Today is Saturday, April 19, the 109th day of 2003. There are 256 days left in the year. On this date in 1775, the American Revolutionary War begins with the battles of Lexington and Concord.
In 1782, the Netherlands recognizes American independence. In 1893, the Oscar Wilde play "A Woman of No Importance" opens at the Haymarket Theatre in London. In 1933, the United States goes off the gold standard. In 1943, during World War II, tens of thousands of Jews living in the Warsaw Ghetto begin a valiant but futile battle against Nazi forces. In 1945, the Rodgers and Hammerstein musical "Carousel" opens on Broadway. In 1951, Gen. Douglas MacArthur, relieved of his Far East command by President Truman, bids farewell to Congress, quoting a line from a ballad: "Old soldiers never die; they just fade away." In 1982, astronauts Sally K. Ride and Guion S. Bluford Jr. become the first woman and first African-American to be tapped for U.S. space missions. In 1989, 47 sailors are killed when a gun turret explodes aboard the USS Iowa. In 1995, a truck bomb destroys the Alfred P. Murrah Federal Building in Oklahoma City, killing 168 people and injuring hundreds. Timothy McVeigh is later convicted of federal murder charges and executed. In 1999, the German parliament inaugurates its new home in the restored Reichstag in Berlin, its prewar capital.

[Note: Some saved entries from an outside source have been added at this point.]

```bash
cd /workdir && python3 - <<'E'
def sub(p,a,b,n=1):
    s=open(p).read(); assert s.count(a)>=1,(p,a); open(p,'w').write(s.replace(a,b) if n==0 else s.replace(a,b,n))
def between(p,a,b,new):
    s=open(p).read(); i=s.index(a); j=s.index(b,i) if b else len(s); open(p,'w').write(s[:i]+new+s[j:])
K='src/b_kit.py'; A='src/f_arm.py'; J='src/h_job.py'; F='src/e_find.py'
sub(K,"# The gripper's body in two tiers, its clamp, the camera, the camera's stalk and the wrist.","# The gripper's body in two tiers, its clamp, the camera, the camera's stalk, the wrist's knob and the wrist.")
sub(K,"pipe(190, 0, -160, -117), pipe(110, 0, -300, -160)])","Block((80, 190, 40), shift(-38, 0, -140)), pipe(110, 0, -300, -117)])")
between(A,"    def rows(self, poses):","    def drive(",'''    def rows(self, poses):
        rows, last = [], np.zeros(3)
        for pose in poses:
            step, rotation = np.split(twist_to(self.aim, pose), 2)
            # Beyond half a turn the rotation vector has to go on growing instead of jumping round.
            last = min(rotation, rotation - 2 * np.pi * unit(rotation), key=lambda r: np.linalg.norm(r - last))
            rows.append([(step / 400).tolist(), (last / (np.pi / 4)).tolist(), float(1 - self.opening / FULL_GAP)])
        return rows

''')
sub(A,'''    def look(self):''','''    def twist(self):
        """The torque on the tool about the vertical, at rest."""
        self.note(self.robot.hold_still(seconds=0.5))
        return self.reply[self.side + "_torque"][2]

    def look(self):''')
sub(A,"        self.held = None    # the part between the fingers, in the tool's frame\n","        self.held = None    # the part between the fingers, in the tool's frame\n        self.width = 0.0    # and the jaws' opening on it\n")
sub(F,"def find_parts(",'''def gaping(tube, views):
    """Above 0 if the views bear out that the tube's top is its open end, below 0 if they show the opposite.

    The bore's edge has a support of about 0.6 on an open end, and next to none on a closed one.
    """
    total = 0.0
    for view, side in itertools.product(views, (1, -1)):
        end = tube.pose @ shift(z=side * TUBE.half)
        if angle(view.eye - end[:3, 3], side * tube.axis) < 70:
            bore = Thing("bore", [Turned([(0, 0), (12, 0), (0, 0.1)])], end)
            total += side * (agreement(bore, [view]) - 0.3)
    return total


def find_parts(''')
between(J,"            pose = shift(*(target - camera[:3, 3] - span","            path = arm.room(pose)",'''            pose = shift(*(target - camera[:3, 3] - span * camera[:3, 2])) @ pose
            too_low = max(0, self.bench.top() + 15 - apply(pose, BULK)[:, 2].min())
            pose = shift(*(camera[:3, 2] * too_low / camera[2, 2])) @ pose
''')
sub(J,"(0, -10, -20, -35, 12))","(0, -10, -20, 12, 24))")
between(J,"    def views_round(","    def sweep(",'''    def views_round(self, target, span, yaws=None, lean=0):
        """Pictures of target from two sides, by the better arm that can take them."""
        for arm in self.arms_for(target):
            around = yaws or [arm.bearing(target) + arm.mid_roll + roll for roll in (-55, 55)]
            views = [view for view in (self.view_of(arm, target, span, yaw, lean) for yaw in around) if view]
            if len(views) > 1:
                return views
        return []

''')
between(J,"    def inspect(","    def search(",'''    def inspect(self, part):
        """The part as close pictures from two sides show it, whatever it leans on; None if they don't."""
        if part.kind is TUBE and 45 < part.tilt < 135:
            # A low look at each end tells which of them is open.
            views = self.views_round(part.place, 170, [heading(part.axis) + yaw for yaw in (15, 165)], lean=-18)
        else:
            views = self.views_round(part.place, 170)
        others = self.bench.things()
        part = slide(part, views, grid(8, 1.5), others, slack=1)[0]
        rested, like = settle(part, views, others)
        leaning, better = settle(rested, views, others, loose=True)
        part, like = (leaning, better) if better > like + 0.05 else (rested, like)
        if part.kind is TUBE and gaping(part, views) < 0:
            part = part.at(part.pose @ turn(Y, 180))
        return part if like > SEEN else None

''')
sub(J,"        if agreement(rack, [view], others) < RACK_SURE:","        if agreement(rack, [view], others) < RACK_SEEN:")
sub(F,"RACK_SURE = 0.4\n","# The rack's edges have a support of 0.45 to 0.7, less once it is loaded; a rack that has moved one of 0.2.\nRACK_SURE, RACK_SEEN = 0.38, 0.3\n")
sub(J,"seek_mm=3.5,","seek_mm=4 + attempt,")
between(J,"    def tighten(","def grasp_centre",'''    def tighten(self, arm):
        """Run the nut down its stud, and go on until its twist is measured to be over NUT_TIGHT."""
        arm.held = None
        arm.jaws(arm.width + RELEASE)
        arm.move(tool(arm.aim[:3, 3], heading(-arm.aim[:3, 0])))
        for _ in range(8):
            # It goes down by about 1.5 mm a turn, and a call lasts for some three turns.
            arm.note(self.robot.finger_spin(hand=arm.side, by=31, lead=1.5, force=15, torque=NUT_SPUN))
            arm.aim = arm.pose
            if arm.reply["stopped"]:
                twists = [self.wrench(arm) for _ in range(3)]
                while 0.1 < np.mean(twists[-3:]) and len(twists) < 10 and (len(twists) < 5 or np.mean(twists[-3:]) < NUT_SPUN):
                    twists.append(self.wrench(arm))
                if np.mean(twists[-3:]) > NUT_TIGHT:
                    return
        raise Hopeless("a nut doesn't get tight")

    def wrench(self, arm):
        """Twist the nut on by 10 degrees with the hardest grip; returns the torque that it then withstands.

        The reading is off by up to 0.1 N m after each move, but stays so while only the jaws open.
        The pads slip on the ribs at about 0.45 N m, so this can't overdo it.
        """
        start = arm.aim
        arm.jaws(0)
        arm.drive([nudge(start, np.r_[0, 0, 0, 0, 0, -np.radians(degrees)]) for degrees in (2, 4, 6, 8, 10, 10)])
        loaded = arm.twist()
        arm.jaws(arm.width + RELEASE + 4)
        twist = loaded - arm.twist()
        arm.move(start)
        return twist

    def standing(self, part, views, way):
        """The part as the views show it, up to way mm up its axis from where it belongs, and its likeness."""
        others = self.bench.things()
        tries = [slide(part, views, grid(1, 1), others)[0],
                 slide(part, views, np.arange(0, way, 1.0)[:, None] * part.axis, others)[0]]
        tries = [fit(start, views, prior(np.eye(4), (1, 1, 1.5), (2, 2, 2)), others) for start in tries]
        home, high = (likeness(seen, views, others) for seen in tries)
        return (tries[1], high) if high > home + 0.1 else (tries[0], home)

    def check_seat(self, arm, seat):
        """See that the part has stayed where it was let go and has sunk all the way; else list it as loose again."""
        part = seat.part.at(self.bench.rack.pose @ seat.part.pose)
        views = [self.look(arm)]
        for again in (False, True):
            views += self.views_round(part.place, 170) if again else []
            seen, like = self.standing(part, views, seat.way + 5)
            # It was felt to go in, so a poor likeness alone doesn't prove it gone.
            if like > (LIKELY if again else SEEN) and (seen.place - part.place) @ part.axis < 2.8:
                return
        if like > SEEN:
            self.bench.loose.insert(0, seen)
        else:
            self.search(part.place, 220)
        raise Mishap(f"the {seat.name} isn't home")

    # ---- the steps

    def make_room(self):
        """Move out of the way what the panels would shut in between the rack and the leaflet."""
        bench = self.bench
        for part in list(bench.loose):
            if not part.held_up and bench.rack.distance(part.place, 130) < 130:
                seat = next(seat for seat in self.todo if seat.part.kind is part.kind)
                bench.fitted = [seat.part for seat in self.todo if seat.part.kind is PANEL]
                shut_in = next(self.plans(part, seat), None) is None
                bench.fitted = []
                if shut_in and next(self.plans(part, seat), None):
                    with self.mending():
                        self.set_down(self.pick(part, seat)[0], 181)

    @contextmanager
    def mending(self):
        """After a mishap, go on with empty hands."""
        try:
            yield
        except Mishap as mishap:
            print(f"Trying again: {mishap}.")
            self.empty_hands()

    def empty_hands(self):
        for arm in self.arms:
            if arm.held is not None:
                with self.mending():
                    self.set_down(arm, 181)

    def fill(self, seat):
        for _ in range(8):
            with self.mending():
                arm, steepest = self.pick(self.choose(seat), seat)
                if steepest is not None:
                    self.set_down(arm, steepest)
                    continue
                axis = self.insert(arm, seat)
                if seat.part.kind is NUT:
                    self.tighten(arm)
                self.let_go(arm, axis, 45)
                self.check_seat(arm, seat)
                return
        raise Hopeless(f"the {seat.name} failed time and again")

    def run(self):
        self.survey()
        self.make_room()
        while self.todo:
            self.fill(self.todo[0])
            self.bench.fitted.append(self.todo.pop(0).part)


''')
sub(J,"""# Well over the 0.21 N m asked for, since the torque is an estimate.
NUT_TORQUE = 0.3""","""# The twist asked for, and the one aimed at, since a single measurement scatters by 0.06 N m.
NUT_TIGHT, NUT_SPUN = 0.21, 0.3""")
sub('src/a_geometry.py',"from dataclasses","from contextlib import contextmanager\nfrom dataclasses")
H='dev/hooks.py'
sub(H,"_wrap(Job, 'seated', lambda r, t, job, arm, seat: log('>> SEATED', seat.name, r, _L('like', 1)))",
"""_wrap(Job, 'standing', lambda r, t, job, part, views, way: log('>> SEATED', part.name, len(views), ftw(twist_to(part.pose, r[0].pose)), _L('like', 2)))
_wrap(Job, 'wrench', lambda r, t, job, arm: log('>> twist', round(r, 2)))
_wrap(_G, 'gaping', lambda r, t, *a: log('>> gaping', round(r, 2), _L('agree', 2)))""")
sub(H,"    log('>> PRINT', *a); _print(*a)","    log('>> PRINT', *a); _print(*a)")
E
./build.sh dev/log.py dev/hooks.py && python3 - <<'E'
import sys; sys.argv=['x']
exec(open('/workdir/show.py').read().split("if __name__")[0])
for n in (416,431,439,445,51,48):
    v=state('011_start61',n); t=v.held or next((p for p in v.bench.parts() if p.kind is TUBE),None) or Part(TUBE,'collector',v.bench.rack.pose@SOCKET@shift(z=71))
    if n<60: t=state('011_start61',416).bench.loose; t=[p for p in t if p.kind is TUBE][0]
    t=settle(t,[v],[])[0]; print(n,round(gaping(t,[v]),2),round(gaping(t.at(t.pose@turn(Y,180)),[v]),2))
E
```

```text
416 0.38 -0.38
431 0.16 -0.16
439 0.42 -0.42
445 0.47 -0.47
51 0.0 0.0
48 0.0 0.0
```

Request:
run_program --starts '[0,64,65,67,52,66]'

April 19, 1978: Thieves apparently looking for money or other loot pumped 14 small-caliber bullets in 63-year-old John Vodhanel Jr. as he sat in the dining room of his vintage farm house in Milton Township. Bloodhounds brought in by the Mahoning County Sheriff's Department locate several pieces of evidence.
The possibility that Youngstown Sheet & amp; Tube Co.'s highly profitable seamless tube mill may be moved elsewhere in the country, costing the area another 2,500 to 3,700 jobs directly and thousands of others indirectly, is raised by the Ecumenical Coalition of the Mahoning Valley.
After a prisoner complains that he was in the Mahoning County Jail for four months and the only time he saw Sheriff Michael Yarosh was on television, Mahoning County judges order the sheriff to make personal weekly inspections of the jail and file monthly reports.
April 19, 1963: A promise that the Youngstown Sheet & amp; Tube Co. will improve the rod and wire plant in Struthers is given by J.L. "Pete" Mauthe, retiring board chairman, who was guest of honor at the Struthers Businessman's Association dinner.
Isa Salman, owner of the Salman Food Market, 2047 Jacobs Road, is injured in a scuffle with a burglar he subdued at 5 a.m. Salman struck the 22-year-old intruder with a beer bottle and held him until police arrived.
Almost $1,900 is paid by motorists on overdue parking tickets as Youngstown continues a drive to clear its records of delinquent tickets. Some 1,000 warrants are being prepared for unpaid tickets dating to 1961.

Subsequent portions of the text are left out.